Saturday, June 13, 2020

King of the World by David Remnick

King of the World by David Remnick is a thorough book subtitled Muhammad Ali and the Rise of an American Hero. Written in 1998 by the longtime New Yorker editor, the book focuses on Ali's life up until the time that his title stripped and ability to box professionally taken away following his refusal of military service during Vietnam.

Ali was born Cassius Clay and grew up black middle class in Louisville, Kentucky. He was as a talker from a young age and his bicycle stolen when he twelve, leading to a kindly police officer who ran a local gym suggesting to Clay that he learn how to fight, and then training him. Clay was blessed with size and quickness, and also worked extremely hard at the craft of boxing. He never smoke, never drank, and just trained to build his body up. He talked about how good he was, how he would be champion of the world someday, and was by all accounts a nice kid, not a bully. He entered the main black high school in 1957 for the 10th grade, and wasn't a good student, but the principal liked him and sent him through, saying that he was going to be a great boxing champion. By the age of eighteen, Clay had an amateur record of 100 wins and 8 losses, and two national golden gloves championships.

Clay won a gold medal in the 1960 Olympics in Rome and then turned pro. Remnick in the book provides great detail about what a force of nature Clay was in his late teens and early twenties, both in terms of physical prowess and showmanship. Related to this, it was interesting reading about the influence sportswriters had in crafting narratives to the public, and most didn't like Clay due to his bombastic personality. When he was in high school, Clay had wanted to write a term paper on the Black Muslims and in his early twenties, he heard about Elijah Muhammad and the Nation of Islam that he the leader of. Clay was a searcher, and in the Muslim religion he found something that resonated with him, and became close with one another Nation of Islam leader, Malcolm X.

Clay's first fight for the heavyweight title was against Sonny Liston in February 1964 and few expected Clay to win the fight, with Liston viewed by many as an unstoppable force. Clay defeated Liston and very shortly after confirmed that he had become a member of the Nation of Islam, also noting that Black Muslims wasn't a real thing, rather a word made up by the press. Once Clay won, Elijah Muhammad welcomed Clay into the fold, his fold. On March 6, Elijah Muhammad gave a radio address and said that Muhammad Ali would be the boxer's new name. Elijah Muhammad had begun to view Malcolm X as a rival for power within the Nation of Islam, speaking in favor a civil rights bill, and working with Martin Luther King, whom Elijah Muhammad wanted to not associate with. As a result, Malcolm X was cast out of the Nation, and Ali no longer talked with him.

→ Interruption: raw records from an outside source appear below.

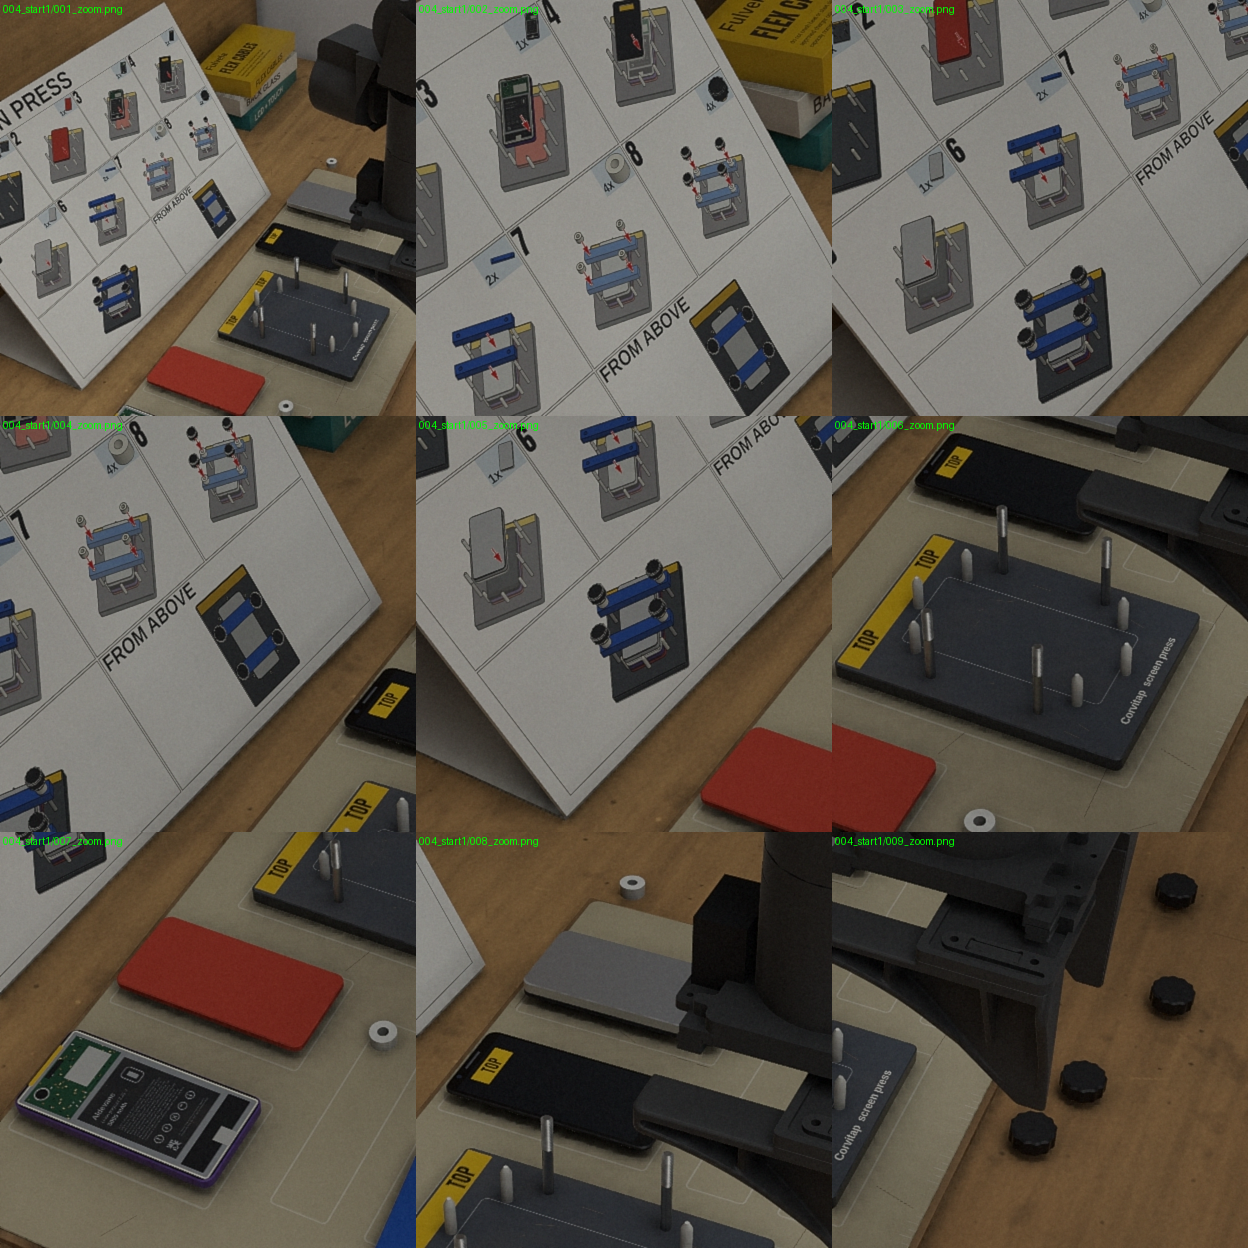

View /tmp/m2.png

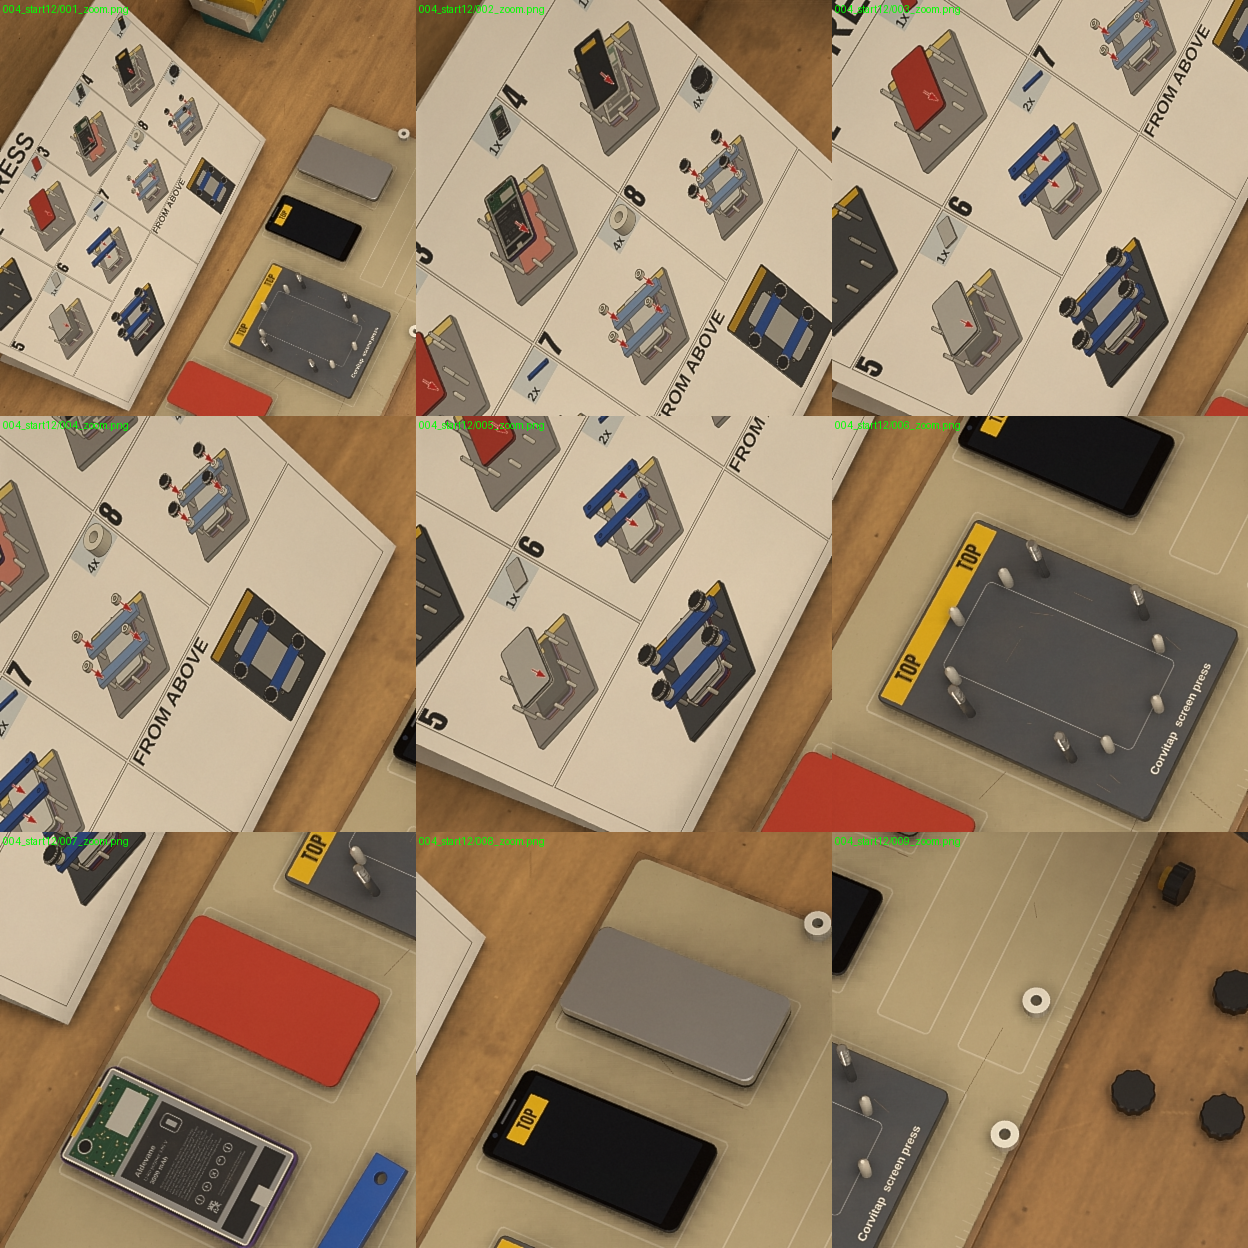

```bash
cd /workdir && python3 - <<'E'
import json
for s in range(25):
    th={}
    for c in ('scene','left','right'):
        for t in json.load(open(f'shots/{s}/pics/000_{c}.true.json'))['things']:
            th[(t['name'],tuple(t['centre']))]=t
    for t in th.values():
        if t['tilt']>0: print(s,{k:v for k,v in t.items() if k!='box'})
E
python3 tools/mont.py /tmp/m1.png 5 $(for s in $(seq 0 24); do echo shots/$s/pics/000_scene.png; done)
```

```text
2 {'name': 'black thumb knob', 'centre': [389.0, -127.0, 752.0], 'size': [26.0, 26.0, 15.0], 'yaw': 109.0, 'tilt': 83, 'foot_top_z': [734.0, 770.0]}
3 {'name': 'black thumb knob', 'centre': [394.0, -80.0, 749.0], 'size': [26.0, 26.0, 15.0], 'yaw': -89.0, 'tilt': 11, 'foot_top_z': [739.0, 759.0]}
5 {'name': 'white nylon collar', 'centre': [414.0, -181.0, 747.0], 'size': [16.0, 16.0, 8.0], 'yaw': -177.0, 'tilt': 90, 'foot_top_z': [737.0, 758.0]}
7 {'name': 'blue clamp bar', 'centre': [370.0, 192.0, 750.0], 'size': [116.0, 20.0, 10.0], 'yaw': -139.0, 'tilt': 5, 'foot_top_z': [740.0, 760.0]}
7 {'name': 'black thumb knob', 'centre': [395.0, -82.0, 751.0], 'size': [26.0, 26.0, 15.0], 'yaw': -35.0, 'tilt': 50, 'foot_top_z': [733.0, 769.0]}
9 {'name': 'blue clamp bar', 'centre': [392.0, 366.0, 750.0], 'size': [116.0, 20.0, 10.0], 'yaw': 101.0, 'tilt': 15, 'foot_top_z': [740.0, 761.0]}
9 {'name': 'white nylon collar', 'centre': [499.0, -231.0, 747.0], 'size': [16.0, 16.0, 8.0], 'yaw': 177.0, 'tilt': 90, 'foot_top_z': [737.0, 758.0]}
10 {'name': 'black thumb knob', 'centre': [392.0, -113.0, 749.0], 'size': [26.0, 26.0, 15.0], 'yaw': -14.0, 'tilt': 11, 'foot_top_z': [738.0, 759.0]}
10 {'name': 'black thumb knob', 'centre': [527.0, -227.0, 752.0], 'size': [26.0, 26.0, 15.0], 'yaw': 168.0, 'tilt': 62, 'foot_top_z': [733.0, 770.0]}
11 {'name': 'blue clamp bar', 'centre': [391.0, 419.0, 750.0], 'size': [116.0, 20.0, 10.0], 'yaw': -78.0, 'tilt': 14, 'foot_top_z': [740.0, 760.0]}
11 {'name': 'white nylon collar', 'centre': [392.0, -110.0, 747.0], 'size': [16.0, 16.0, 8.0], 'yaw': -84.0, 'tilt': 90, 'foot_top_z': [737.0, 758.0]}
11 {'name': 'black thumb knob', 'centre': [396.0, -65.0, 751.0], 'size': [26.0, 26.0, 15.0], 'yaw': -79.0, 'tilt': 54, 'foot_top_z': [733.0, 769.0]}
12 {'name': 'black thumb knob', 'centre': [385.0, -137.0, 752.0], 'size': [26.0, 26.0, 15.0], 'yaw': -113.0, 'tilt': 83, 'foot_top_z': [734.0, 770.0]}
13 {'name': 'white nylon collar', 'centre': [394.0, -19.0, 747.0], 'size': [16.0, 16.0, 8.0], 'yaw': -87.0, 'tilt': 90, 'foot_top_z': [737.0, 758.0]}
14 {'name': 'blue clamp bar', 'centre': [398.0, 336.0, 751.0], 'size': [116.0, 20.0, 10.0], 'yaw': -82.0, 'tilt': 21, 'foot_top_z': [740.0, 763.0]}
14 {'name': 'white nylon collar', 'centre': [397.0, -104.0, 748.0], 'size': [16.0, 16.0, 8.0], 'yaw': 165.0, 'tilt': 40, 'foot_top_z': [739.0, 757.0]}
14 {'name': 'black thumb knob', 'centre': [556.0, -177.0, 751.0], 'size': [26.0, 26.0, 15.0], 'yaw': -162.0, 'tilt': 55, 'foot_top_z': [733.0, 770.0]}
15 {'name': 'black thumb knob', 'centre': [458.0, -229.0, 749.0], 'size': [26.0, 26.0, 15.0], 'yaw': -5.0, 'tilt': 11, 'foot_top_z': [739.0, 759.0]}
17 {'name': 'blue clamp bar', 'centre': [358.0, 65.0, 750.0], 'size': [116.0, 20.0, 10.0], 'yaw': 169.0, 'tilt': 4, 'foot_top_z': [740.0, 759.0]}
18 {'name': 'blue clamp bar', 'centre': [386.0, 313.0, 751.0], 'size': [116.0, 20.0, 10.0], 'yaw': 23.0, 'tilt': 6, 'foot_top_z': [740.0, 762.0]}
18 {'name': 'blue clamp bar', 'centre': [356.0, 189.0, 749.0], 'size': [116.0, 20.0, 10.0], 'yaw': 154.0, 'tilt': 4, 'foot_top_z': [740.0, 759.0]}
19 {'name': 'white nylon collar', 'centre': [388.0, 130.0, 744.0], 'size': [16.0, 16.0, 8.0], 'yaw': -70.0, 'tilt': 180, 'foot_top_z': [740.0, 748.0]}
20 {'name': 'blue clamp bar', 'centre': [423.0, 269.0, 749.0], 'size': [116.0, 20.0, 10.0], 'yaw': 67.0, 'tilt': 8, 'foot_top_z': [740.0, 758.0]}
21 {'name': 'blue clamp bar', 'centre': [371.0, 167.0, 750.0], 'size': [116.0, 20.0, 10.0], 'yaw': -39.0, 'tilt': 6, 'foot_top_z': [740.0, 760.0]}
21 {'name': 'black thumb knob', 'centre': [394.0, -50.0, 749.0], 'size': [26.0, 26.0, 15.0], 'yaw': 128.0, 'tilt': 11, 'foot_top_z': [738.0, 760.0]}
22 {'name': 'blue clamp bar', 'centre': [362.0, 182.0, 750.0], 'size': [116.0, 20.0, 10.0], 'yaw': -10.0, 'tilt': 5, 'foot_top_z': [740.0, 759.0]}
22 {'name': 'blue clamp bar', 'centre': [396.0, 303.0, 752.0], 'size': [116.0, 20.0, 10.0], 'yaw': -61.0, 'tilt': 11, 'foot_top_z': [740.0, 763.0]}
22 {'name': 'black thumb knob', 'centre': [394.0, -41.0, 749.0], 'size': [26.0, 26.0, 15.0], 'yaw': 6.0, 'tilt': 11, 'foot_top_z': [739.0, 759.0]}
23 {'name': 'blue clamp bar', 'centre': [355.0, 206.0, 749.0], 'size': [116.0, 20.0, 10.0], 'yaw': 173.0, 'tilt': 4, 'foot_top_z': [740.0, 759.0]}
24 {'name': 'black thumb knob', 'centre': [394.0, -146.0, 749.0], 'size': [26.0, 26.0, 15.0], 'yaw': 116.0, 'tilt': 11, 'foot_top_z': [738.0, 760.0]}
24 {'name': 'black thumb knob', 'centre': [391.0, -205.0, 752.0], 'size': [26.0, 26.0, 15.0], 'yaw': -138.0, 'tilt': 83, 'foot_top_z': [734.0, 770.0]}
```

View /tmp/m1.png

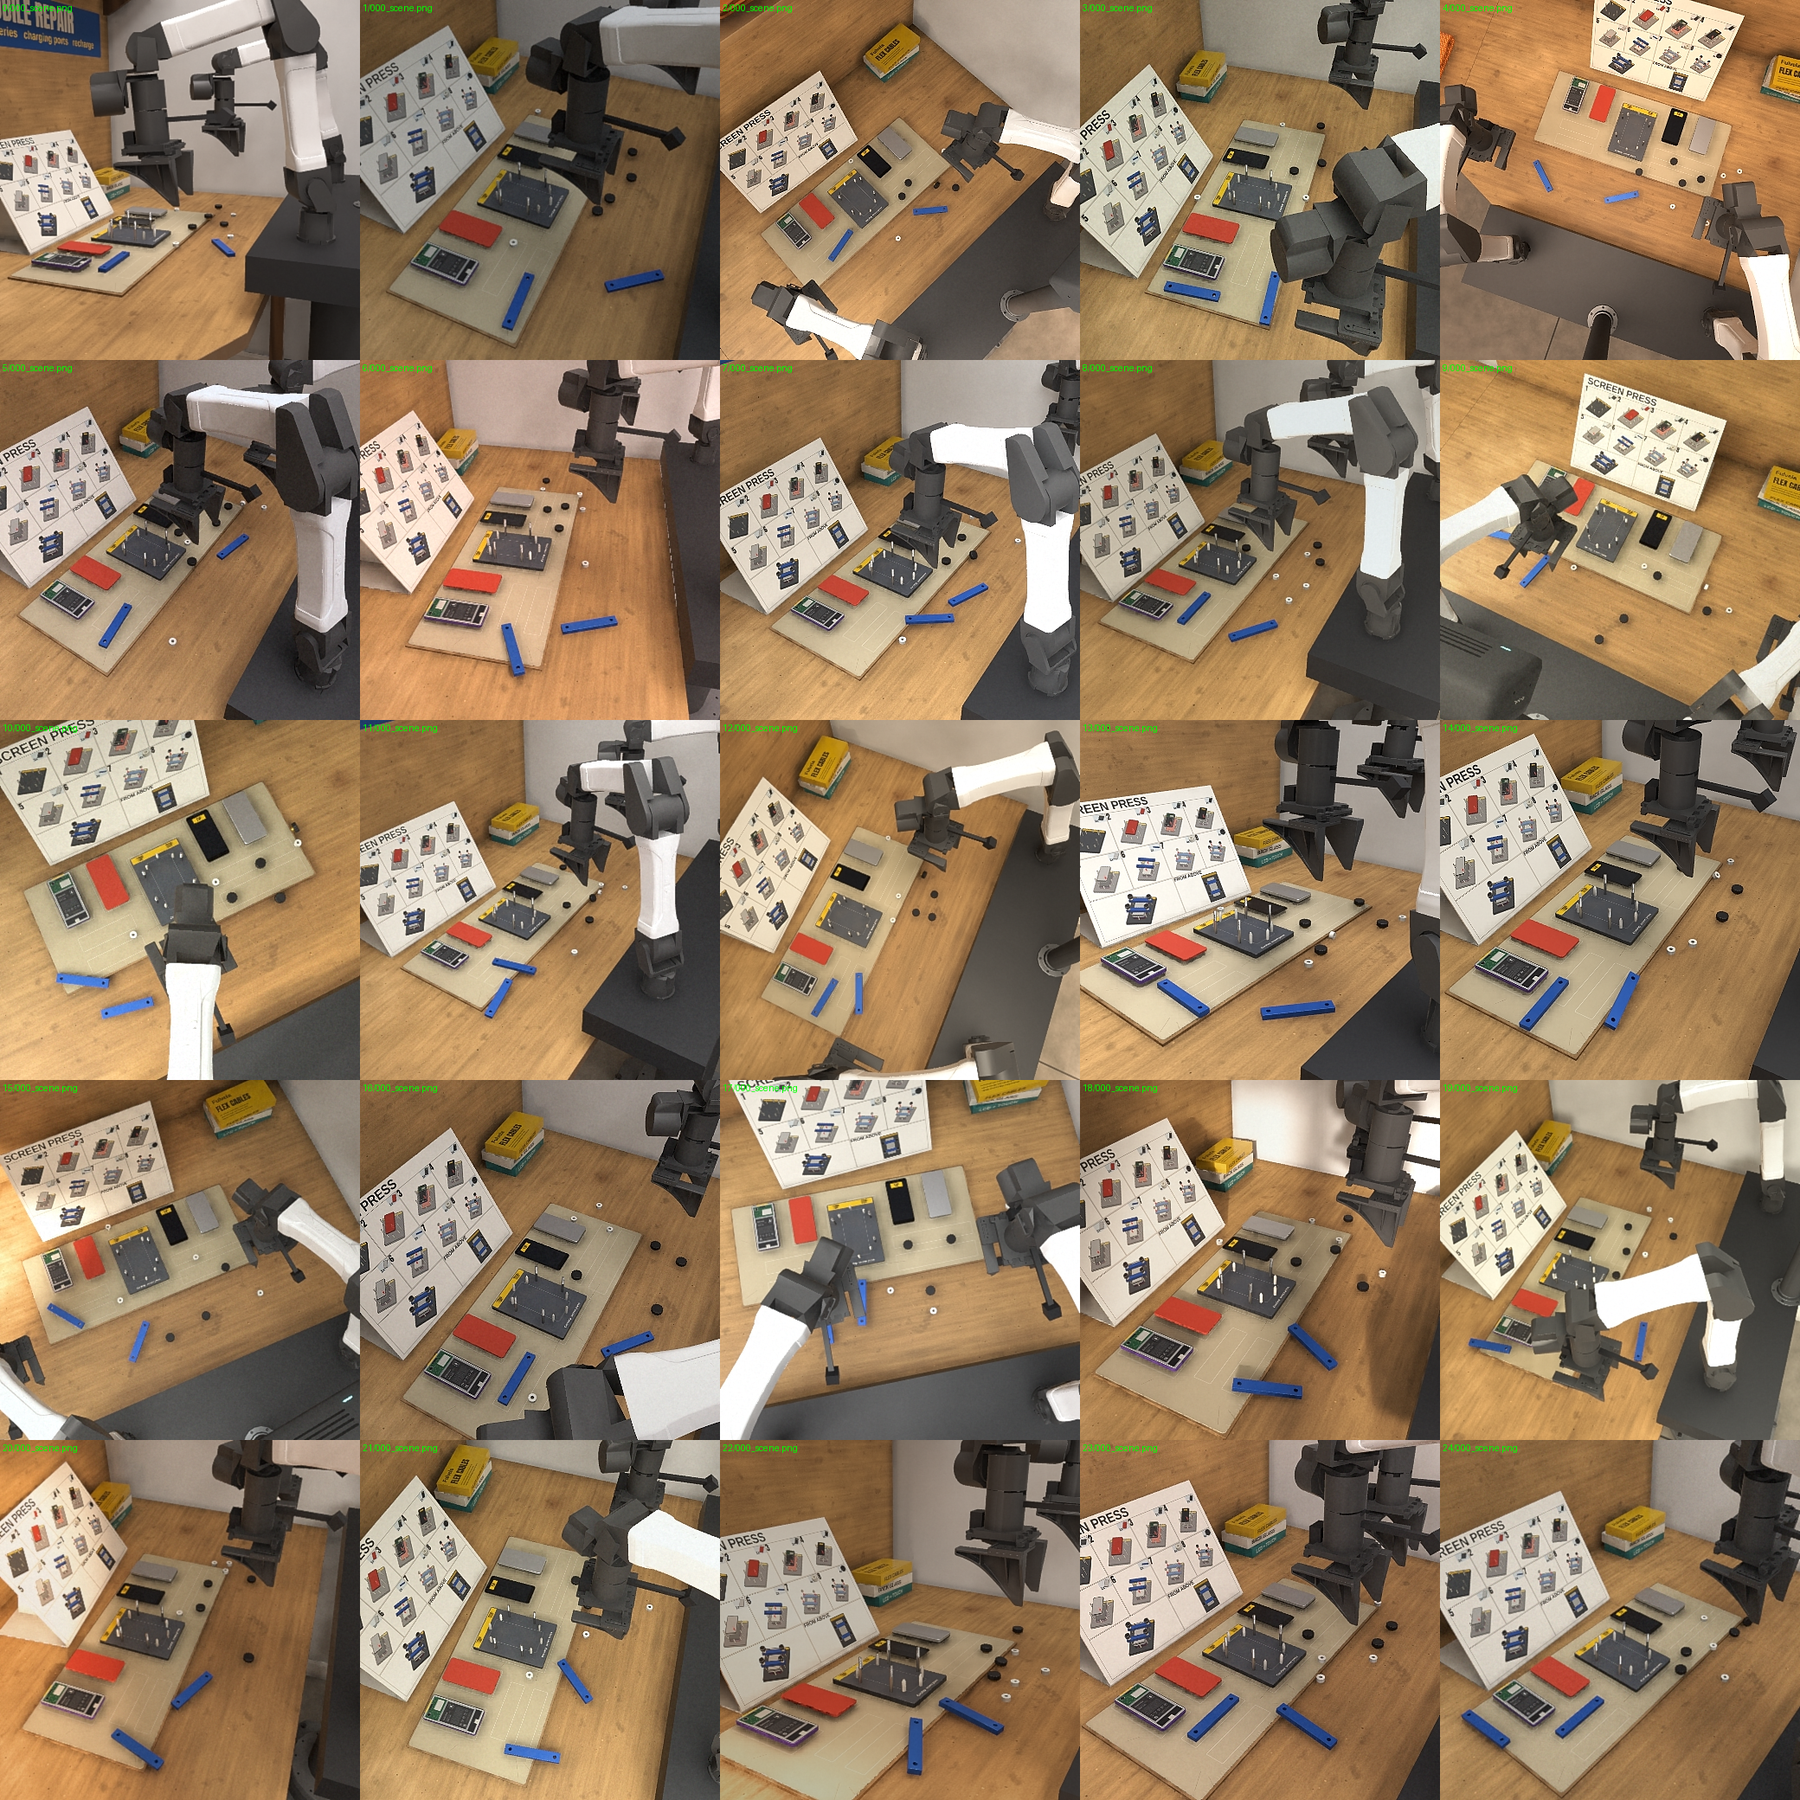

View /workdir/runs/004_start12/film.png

The rematch between Muhammad Ali and Sonny Liston was to be in November 1964, but three days before the fight, Ali got a hernia, and the fight rescheduled for May 1965. Malcolm X was killed in February 1965 and Ali dominated Liston in the fight, knocking him out in the first round, leading to the famous photo of he standing over the fallen boxer. Later in the year Ali fought and defeated Floyd Patterson and three months after that began his battle with the US government over Vietnam. He was reclassified so that he could be drafted and said that he had no quarrel with the Vietcong. He started speaking out against the war and said that he wouldn't simply fight exhibitions for the government to satisfy his service requirement. In April 1967 he appeared at a US Armed Forces location where he had been summoned, and said that he was refusing draft orders as a minister of the religion of Islam. He was sentenced to five years in prison and a $10,000 fine.

The Supreme Court would clear him in 1971, but he didn't box for three and a half years, and then regained the heavyweight championship in 1974 against George Forman in Kinshasa, Zaire. By the time of his final bouts in 1981 his neurological decline, eventually to become Parkinson's, had almost certainly begun already. Ali later in his life greatly regretted his casting aside of Malcolm X and died in 2016 at seventy-four.